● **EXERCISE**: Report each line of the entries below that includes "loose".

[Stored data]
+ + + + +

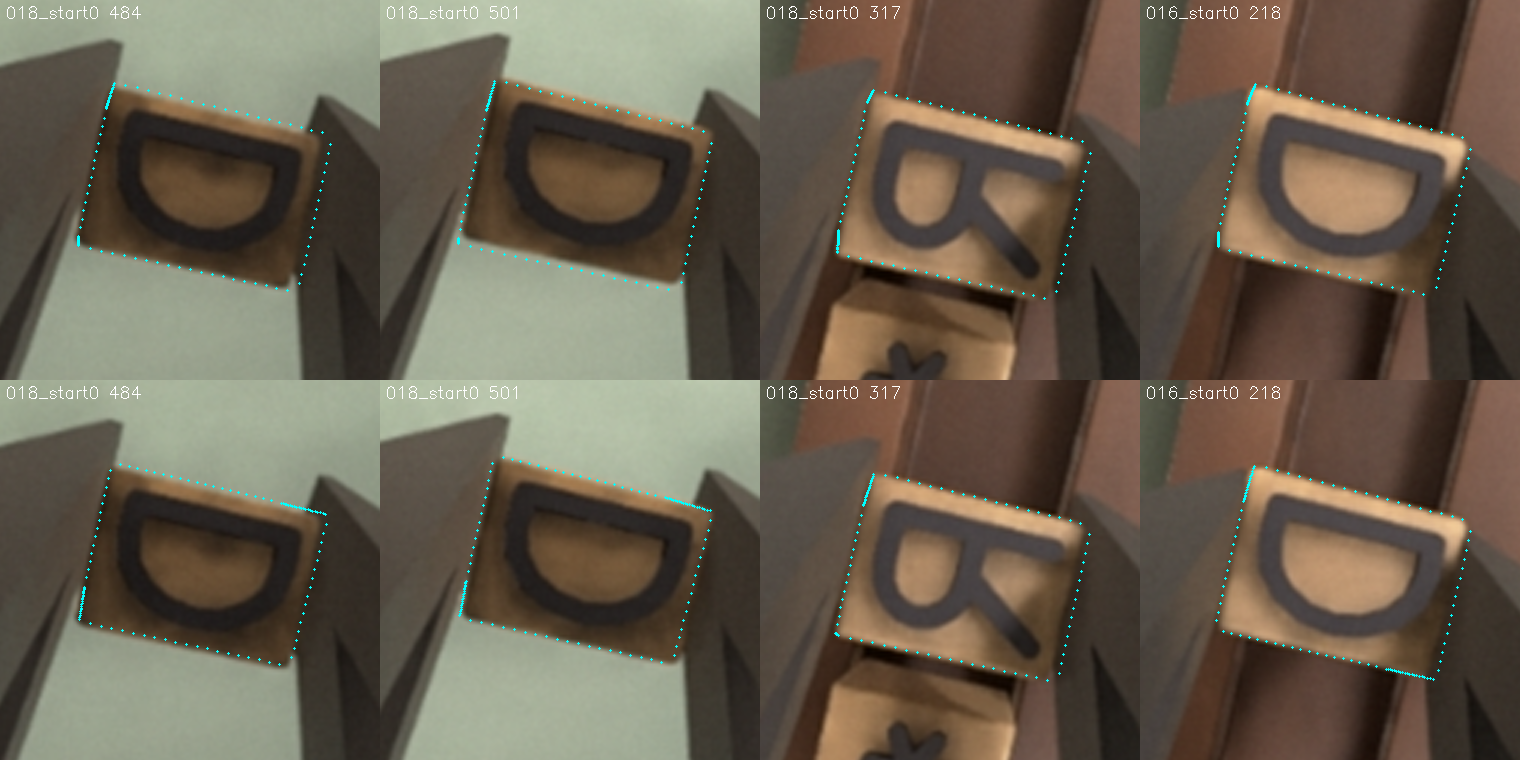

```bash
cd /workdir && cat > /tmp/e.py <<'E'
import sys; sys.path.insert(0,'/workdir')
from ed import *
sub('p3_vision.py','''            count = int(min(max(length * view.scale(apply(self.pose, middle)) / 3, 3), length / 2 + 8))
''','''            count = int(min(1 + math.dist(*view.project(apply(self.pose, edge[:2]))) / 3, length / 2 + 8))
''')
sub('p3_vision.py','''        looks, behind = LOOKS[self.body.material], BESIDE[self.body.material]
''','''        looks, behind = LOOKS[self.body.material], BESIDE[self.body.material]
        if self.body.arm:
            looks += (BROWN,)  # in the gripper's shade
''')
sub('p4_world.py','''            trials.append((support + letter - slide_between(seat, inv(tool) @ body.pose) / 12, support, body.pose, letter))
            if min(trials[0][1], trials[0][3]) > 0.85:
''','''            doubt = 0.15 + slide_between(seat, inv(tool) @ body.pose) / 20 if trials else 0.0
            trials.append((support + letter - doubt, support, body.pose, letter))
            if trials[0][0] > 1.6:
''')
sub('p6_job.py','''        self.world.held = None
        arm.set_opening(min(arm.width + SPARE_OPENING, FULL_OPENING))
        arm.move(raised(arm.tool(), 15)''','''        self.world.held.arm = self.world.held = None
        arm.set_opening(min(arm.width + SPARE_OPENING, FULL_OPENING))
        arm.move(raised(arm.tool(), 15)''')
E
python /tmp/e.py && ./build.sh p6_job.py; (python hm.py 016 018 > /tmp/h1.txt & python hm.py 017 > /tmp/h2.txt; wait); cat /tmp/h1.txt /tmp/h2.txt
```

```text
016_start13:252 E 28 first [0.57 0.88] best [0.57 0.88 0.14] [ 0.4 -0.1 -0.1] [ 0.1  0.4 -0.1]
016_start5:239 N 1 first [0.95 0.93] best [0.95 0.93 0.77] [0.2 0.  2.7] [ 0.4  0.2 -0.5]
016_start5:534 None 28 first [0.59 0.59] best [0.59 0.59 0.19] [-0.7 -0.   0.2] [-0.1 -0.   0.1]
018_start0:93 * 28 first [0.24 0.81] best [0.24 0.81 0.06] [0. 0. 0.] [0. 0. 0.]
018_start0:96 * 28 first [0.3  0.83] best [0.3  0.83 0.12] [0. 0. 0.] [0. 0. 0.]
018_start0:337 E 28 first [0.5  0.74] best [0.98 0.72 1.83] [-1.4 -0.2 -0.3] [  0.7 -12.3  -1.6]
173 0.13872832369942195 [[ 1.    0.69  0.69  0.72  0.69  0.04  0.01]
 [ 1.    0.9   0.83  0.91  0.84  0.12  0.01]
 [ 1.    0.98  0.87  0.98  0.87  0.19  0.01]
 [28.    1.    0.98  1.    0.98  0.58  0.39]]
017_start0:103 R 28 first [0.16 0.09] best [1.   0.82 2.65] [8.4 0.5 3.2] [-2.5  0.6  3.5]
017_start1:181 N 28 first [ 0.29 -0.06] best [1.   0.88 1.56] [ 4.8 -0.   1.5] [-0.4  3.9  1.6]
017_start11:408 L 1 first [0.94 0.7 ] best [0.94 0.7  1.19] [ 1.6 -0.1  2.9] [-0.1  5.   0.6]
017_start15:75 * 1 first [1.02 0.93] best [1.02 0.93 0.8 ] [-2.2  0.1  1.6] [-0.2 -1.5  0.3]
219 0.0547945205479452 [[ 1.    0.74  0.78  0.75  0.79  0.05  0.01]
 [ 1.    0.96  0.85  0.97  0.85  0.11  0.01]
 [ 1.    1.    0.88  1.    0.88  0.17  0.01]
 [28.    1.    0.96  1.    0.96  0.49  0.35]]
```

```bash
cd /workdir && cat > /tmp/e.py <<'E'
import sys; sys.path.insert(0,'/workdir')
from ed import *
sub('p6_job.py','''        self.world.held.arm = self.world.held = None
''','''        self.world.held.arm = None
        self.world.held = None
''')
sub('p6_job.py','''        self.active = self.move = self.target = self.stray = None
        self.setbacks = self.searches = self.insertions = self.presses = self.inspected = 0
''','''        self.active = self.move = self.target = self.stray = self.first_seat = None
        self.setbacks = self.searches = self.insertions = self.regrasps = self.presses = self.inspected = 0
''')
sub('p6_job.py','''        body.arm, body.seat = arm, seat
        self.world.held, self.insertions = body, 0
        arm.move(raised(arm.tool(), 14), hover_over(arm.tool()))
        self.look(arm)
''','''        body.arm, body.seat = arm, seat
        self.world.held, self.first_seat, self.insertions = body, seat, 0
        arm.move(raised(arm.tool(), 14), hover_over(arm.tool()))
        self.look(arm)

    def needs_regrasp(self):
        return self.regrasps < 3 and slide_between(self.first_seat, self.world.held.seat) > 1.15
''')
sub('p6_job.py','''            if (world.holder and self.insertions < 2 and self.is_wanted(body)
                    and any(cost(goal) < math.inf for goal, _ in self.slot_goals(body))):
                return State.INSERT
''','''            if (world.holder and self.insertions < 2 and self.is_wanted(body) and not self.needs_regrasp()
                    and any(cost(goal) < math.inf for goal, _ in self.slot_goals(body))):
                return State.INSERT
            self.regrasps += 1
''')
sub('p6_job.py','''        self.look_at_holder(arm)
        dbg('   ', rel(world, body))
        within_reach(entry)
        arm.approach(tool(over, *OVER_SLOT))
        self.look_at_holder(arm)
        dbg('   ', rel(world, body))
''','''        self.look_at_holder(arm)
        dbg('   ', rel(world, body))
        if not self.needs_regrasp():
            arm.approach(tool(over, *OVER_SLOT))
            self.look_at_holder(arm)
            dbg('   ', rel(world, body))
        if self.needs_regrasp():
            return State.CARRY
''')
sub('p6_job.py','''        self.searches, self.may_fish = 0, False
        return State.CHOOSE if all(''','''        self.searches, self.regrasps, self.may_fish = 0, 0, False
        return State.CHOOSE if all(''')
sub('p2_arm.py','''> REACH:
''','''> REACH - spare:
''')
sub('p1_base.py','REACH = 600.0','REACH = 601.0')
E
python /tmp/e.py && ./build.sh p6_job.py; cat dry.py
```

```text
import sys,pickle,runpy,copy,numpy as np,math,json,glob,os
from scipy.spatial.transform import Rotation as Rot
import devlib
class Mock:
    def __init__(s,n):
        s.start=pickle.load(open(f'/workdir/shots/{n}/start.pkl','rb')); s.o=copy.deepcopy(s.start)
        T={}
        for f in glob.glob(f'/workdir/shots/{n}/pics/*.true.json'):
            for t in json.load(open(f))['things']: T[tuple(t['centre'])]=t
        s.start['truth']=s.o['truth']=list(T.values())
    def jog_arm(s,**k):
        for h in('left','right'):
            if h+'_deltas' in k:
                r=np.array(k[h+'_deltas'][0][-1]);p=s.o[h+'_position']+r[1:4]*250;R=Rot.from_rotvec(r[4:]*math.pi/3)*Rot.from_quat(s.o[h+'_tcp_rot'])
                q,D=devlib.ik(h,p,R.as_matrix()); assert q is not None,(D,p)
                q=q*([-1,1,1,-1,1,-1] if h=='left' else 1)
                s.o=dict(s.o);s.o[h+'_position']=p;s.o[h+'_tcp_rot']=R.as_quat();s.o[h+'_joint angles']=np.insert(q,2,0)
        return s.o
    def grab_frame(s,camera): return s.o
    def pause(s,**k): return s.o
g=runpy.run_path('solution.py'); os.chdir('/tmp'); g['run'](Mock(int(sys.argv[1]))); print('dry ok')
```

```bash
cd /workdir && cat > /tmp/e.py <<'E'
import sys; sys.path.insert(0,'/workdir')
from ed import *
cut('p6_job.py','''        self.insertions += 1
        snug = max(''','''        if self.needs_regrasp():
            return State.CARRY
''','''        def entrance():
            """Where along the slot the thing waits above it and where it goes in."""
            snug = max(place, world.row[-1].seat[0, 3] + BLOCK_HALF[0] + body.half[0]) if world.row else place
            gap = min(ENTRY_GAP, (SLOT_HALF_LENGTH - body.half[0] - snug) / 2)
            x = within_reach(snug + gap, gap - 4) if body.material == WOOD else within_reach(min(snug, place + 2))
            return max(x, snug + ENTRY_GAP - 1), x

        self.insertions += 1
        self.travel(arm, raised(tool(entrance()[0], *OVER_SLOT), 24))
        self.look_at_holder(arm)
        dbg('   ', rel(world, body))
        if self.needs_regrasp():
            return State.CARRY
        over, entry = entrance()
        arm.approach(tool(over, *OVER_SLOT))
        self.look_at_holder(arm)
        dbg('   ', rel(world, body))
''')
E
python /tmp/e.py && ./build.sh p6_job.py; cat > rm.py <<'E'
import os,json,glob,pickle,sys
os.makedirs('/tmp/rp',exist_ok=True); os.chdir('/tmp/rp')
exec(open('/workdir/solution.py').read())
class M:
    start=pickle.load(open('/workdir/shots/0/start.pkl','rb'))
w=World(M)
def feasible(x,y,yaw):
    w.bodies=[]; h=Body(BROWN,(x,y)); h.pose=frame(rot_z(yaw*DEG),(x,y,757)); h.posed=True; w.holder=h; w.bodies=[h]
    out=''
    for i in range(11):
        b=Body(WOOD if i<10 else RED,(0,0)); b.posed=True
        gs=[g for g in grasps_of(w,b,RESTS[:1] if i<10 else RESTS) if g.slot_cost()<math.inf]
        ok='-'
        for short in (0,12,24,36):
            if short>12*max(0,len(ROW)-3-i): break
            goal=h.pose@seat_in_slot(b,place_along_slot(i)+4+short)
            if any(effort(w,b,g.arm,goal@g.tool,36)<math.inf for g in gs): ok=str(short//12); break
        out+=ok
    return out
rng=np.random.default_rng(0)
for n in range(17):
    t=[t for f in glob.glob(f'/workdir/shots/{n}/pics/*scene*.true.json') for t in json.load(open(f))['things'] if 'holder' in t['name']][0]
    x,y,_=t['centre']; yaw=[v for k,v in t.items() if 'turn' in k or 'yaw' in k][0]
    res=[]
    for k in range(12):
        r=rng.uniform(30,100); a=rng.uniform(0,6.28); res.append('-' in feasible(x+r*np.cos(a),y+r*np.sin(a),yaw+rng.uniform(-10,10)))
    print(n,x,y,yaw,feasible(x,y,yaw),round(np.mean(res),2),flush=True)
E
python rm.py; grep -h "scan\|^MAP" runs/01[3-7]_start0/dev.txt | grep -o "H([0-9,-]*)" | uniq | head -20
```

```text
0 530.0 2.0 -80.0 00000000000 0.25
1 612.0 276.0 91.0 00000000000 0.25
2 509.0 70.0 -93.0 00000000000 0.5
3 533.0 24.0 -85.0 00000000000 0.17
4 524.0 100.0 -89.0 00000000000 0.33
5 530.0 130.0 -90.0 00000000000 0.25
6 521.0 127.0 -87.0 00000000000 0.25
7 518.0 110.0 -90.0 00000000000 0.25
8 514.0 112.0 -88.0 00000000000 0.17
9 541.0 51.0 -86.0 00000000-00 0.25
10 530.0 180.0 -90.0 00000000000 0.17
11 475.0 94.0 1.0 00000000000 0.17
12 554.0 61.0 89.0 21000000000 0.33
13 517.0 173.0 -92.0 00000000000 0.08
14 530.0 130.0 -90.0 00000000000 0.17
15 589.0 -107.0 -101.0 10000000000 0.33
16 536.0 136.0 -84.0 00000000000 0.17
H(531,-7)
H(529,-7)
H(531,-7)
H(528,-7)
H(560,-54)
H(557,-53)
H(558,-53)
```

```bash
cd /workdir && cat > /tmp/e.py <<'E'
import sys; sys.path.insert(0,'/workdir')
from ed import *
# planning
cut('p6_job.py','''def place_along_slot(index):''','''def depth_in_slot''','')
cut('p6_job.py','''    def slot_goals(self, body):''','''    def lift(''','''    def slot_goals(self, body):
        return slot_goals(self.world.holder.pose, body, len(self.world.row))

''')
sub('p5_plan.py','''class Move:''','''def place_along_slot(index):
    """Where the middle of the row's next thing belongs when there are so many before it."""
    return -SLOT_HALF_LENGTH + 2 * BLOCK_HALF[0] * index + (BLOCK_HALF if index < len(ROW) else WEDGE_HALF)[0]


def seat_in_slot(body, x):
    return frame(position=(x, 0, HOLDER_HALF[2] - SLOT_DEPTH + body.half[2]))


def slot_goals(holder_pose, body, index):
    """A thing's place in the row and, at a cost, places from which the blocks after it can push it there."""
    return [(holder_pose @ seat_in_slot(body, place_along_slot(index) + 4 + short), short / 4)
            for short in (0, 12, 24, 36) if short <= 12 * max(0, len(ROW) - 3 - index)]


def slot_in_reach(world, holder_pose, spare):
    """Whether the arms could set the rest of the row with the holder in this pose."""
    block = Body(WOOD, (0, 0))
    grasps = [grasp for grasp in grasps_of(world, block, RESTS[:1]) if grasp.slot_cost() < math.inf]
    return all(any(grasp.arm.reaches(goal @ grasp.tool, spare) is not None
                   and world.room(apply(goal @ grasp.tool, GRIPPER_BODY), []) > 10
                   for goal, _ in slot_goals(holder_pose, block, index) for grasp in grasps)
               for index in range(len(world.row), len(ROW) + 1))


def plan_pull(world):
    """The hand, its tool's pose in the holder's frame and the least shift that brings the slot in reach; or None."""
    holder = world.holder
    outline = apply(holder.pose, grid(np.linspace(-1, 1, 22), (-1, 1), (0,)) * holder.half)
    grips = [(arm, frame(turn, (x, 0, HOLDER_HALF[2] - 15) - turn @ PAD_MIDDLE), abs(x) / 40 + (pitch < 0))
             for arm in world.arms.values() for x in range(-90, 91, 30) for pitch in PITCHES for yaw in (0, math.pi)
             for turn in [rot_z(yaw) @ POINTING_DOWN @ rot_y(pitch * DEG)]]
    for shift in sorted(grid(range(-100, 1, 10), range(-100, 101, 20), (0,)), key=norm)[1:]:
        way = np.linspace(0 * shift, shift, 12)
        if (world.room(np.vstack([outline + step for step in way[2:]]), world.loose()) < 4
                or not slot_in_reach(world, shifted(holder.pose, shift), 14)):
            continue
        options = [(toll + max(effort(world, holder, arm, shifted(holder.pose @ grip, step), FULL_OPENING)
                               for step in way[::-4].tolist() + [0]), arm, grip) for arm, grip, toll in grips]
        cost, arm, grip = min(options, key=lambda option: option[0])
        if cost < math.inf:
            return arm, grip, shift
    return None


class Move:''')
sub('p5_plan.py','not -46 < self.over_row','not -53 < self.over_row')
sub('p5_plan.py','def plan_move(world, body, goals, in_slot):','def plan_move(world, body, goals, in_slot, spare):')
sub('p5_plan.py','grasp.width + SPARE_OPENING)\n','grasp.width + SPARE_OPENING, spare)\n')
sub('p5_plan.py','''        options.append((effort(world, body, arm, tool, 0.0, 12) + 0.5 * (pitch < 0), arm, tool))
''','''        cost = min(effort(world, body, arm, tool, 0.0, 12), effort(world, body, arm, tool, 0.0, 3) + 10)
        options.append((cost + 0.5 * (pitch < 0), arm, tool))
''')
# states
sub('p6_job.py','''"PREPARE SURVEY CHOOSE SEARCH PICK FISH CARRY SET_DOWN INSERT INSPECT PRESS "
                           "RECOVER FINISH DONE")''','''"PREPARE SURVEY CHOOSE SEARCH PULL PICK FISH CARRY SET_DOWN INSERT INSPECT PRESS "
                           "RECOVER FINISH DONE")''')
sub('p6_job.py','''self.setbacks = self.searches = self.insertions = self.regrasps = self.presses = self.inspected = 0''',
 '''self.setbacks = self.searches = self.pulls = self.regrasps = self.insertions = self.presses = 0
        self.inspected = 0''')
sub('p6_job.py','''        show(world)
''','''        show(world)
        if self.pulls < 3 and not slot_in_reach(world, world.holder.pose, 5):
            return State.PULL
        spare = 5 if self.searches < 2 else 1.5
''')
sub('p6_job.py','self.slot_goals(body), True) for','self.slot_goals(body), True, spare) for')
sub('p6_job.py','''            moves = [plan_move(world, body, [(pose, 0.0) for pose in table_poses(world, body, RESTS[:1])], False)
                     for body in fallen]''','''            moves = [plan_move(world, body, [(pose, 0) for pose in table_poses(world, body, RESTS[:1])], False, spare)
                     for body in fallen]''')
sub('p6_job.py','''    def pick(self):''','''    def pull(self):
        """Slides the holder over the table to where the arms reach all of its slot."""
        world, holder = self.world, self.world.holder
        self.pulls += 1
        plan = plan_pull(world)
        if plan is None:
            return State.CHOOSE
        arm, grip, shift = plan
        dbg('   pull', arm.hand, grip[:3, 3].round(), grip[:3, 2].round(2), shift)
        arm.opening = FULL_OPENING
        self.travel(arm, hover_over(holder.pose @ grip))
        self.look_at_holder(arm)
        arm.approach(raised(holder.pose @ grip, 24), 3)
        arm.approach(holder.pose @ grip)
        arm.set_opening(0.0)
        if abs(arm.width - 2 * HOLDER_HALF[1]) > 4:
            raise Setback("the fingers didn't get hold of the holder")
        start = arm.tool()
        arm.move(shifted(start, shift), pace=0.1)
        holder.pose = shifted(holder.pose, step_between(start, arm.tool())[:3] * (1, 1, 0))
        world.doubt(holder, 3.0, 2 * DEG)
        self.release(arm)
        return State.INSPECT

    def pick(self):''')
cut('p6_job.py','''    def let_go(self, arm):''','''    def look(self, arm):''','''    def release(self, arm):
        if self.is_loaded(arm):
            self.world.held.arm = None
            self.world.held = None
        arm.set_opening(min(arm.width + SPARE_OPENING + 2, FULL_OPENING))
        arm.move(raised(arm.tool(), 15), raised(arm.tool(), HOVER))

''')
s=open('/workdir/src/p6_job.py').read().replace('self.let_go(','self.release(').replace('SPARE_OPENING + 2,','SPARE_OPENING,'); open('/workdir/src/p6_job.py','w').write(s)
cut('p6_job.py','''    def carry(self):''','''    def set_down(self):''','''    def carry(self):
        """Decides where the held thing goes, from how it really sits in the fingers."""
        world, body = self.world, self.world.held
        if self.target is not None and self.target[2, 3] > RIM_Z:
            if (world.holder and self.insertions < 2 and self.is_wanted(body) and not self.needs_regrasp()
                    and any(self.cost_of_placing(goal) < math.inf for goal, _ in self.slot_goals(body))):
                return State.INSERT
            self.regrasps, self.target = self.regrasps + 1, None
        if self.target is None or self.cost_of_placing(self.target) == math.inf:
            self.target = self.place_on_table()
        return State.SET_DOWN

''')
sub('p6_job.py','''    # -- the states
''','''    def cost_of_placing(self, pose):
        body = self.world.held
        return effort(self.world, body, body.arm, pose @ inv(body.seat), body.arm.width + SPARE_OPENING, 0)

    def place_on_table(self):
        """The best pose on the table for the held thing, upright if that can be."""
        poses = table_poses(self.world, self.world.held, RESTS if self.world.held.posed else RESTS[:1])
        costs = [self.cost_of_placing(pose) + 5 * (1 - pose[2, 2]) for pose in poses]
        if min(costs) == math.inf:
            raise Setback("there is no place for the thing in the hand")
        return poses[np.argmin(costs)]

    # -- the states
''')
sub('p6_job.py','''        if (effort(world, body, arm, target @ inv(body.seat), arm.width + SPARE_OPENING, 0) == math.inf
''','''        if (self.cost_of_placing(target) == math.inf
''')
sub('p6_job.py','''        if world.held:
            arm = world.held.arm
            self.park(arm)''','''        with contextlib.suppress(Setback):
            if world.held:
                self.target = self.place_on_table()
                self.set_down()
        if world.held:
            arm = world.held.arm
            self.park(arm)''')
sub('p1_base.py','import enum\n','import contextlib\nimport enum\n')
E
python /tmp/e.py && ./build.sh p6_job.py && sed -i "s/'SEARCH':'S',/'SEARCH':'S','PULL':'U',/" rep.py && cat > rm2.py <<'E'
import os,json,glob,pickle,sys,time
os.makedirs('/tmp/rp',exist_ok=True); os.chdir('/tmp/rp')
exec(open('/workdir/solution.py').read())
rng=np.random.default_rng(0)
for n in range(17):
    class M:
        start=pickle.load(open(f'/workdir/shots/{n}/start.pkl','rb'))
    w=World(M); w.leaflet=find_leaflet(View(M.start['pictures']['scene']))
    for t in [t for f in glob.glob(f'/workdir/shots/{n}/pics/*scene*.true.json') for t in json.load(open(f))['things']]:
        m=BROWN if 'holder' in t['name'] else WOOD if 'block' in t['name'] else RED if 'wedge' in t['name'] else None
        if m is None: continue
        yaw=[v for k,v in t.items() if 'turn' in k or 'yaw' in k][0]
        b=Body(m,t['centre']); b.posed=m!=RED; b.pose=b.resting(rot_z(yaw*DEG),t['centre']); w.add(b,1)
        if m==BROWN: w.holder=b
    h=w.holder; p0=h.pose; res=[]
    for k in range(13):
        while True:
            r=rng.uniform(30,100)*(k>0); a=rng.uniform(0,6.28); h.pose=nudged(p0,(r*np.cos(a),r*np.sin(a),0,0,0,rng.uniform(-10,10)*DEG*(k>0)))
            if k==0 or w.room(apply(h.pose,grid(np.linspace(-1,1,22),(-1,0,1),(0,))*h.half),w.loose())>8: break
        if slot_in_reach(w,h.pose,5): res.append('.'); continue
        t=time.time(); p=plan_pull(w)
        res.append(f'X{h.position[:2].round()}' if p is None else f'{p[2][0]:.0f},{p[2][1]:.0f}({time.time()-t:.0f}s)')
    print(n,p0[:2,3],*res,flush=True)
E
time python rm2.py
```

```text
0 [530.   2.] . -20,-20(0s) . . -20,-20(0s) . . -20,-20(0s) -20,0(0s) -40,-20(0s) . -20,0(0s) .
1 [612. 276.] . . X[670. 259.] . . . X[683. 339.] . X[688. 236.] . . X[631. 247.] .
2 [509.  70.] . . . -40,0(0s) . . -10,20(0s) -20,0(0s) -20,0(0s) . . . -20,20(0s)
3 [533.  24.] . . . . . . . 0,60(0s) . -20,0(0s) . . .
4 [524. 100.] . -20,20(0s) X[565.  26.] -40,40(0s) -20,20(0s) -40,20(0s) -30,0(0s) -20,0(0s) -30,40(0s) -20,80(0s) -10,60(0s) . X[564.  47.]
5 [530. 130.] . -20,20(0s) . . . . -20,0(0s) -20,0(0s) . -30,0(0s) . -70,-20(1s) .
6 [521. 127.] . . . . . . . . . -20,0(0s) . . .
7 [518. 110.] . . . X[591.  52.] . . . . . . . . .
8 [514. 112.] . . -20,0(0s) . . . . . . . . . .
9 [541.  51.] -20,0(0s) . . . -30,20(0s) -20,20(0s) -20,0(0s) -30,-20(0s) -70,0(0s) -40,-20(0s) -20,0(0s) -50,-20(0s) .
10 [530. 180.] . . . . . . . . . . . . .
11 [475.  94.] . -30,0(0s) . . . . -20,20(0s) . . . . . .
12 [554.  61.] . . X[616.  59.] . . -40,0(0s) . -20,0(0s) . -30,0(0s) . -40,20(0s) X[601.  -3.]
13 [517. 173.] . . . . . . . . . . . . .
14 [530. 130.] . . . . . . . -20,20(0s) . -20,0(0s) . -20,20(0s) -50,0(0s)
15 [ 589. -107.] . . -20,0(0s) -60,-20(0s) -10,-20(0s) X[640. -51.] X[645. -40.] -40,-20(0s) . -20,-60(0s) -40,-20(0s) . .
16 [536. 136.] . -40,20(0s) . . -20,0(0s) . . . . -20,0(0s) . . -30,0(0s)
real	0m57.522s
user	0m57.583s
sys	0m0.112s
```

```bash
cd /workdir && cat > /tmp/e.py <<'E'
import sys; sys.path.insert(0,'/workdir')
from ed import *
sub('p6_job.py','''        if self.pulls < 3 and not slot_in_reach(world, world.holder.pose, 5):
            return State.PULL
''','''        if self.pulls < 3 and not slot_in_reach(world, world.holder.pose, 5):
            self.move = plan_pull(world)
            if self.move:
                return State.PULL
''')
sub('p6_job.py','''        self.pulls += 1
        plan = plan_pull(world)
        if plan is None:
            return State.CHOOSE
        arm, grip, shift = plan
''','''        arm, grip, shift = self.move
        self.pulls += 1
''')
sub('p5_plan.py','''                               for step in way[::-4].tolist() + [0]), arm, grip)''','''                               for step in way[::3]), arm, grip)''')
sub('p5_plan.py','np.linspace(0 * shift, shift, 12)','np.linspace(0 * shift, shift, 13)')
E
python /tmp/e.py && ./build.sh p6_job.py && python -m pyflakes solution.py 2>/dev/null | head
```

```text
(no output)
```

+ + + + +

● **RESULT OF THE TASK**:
        if (world.room(np.vstack([outline + step for step in way[2:]]), world.loose()) < 4
            if k==0 or w.room(apply(h.pose,grid(np.linspace(-1,1,22),(-1,0,1),(0,))*h.half),w.loose())>8: break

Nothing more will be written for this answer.